El que siembra vientos, recoge tempestades.

A veces, algunas veces, los pueblos y las personas se olvidan de que el presente no es producto de un ensalmo repentino, de que el presente es el resultado de pequeñas y grandes renuncias, de pequeñas y grandes aceptaciones, que es resultado de un proceso, y en ese olvido, algunas veces, los culpables quedan solapados por la vorágine de la actualidad aplastante, creando una momentánea amnesia secuencial.

Pero cuando eso hacemos, perdemos una de las cualidades fundamentales del ser humano para entender el presente, y nos hacemos débiles a los vientos de moda, a la inmediatez que nos ciega y limita, camino seguro de injusticia.

La situación social actual en España (moral, cultural y política), es resultado de una degradación progresiva, que fuimos ignorando o tolerando, a pequeñas dosis de veneno que fue enrareciendo cada vez más nuestra vida. Nos fuimos acostumbrando a vivir con la decadencia moral continua, artera, medida. Toda esa degradación (casi sutil, aunque para algunos no tanto) del ser de España, comenzó a finales de 1975, y se sentenció en 1978.

El adoctrinamiento en la utopía feliz de la libertad absoluta que traía la novísima democracia liberal coronada, rindió sus frutos, todo el que la negara sería tildado de inmovilista cruel.

Y nos ‘obligaron’ creer en la arcadia feliz que llegaba, que lo toleraba todo, que lo perdonaba todo… que lo confundía todo; por fin podríamos ver sin cesura, a todo color, todas las mujeres en porretas que quisiéramos, se había terminado la opresión, por fin podíamos ser mariquitas abiertamente, sin ser censurados por una sociedad intolerante. ¡Qué felicidad!

Nos enseñaron a creer en una patria dividida por las autonomías, en una patria sin Dios, en una patria sin raíces ni moral, donde el estado del bienestar (material, claro) sería proveído por el liberal nuevo Estado sin responsabilidades personales.

Nos enseñaron a creer en ese mundo de feliz utopía donde la monarquía abrazaba al comunismo y le abría, magnánimo, las puertas en la participación en el nuevo gobierno, de la que había sido tan injustamente relegado.

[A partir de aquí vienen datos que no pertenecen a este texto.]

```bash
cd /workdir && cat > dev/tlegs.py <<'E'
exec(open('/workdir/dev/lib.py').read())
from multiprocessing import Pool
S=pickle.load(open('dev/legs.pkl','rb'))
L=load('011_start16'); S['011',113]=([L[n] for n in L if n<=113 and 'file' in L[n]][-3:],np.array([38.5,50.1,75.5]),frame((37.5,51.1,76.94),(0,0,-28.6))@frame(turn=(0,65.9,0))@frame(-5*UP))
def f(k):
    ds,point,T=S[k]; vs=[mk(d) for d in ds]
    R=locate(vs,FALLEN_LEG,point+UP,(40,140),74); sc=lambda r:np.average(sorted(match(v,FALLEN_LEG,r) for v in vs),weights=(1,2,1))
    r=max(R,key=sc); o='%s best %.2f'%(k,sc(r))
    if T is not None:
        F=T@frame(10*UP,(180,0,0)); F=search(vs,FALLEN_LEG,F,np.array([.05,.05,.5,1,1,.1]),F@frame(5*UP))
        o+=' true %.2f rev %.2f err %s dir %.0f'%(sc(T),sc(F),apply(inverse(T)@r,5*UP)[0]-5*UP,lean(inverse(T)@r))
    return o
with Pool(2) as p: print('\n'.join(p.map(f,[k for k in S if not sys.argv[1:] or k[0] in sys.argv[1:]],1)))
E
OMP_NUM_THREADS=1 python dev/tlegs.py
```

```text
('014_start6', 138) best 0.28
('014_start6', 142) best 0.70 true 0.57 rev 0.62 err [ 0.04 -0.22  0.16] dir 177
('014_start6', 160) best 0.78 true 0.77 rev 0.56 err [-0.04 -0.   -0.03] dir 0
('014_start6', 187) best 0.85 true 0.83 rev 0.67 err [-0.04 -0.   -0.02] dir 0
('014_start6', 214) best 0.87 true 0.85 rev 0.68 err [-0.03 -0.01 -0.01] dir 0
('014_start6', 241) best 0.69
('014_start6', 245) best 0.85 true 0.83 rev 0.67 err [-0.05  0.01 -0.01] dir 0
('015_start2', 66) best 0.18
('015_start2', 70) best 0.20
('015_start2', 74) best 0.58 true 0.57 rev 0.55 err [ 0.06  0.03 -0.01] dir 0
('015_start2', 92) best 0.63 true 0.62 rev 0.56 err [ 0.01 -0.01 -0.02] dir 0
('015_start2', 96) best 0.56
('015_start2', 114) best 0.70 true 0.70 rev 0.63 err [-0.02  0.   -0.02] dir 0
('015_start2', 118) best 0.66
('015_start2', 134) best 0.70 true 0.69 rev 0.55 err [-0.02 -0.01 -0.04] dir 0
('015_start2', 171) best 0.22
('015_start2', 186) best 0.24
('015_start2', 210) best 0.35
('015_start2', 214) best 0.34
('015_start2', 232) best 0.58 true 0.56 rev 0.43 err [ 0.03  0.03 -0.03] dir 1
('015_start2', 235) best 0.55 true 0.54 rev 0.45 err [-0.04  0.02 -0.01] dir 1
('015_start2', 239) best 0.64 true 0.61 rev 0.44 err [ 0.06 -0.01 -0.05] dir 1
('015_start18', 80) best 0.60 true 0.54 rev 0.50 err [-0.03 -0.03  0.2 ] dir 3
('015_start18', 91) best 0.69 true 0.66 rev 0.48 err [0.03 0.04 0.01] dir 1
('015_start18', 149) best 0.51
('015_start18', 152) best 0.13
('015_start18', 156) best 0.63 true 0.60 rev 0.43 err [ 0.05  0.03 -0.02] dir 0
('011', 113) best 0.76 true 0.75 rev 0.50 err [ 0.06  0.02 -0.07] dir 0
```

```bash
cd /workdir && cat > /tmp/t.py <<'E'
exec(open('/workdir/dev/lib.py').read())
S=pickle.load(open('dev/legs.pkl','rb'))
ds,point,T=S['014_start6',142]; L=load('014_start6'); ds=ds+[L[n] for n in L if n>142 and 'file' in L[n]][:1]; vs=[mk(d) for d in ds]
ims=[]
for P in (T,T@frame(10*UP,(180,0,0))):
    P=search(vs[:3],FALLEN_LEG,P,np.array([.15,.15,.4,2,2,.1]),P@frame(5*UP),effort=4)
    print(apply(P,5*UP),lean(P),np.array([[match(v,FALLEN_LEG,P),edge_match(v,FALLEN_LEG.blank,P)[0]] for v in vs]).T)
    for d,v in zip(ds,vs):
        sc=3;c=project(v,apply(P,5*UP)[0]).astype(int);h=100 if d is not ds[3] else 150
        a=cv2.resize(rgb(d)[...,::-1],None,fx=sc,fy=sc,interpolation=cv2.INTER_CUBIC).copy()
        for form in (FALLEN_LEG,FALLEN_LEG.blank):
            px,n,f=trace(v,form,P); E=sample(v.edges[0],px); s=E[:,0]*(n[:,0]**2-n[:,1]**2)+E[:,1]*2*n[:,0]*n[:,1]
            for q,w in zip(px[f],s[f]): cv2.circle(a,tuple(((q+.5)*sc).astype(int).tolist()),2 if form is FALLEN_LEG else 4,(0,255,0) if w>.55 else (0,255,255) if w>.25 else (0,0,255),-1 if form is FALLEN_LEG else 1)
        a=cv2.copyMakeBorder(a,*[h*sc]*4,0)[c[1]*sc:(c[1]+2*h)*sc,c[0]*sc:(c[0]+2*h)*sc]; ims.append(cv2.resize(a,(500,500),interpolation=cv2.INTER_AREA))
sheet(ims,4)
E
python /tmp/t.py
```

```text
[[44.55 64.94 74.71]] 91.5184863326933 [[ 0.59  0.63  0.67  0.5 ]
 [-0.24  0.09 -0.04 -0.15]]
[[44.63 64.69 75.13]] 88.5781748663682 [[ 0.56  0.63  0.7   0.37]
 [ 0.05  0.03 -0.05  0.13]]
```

Los máximos responsables de establecer una república en España, los socialistas (bueno, así se dicen), eran los más felices amigos del rey de España.

Un rey bueno y ‘campechano’, venía a liberarnos de un oscuro dictador; un régimen opresor sería relegado por la arcadia feliz del gobierno del pueblo. El 23 de febrero, los negocios turbios, los pagos a las amantes… los elefantes, nada parecía importar, todo se le dispensa al jocundo y campechano monarca.  

Después, ya puestos en el ensueño, nos dijeron que el monarca podía casarse con quien quisiera, también con una republicana de dudosa vida, era la felicidad total. Todo es posible en la libérrima democracia liberal.

La utopía se desmorona, la libertad se somete: impuestos draconianos (hay lugares en que más vale no heredar); leyes supresoras de la inteligencia y la razón; jubilados sin pensión justa; ausencia de cortesía y respeto; altanería; obscenidad; medios públicos al servicio del poder; censura; incultura; una casta política abrumadoramente numerosa… y para remate de tanta inmundicia, de tanta felonía, la invasión extranjera (especialmente islamista) más peligrosa de la historia, por falta de dignidad y vergüenza nacional para impedirla.

Los ladrones y mamarrachos siguen saliendo en las urnas, y los desharrapados (física y moralmente), los incultos, los inmorales, los inexpertos, siguen ganado terreno en la triste España sin ventura, abandonada de sus propios hijos.

En esta lamentable y dramática situación, única en nuestra historia por atonía moral, y, faltos de recursos, hastiados de la injusticia, muchos españoles se reúnen en torno de representantes del sistema culpable de la tragedia.

Porque, que nadie se engañe, muy pocos políticos, desde el rey al último vasallo, se salvan de la indignidad y el contubernio, de la traición a España. Al faltar la selección de los mejores, sustituida por la tiranía de la muchedumbre, los representantes son la ruina de España.

La monarquía, que debió ser el garante y catalizador de los destinos de España, todo lo consintió por ‘imperativo legal’, por ‘respeto’ a la democracia y a la Constitución, entes de razón casi sustitutos del sentido de la patria, del juicio y del honor.

Al desligarnos del proceso histórico, corremos el riesgo de crear nuestros propios mitos; necesitados de héroes, nos convencemos de nuestras propias ilusiones.

Al final, no se trata de elegir o defender un sistema político u otro, todos deben ser de circunstancia al servicio de la patria, se trata de volver a elegir a España.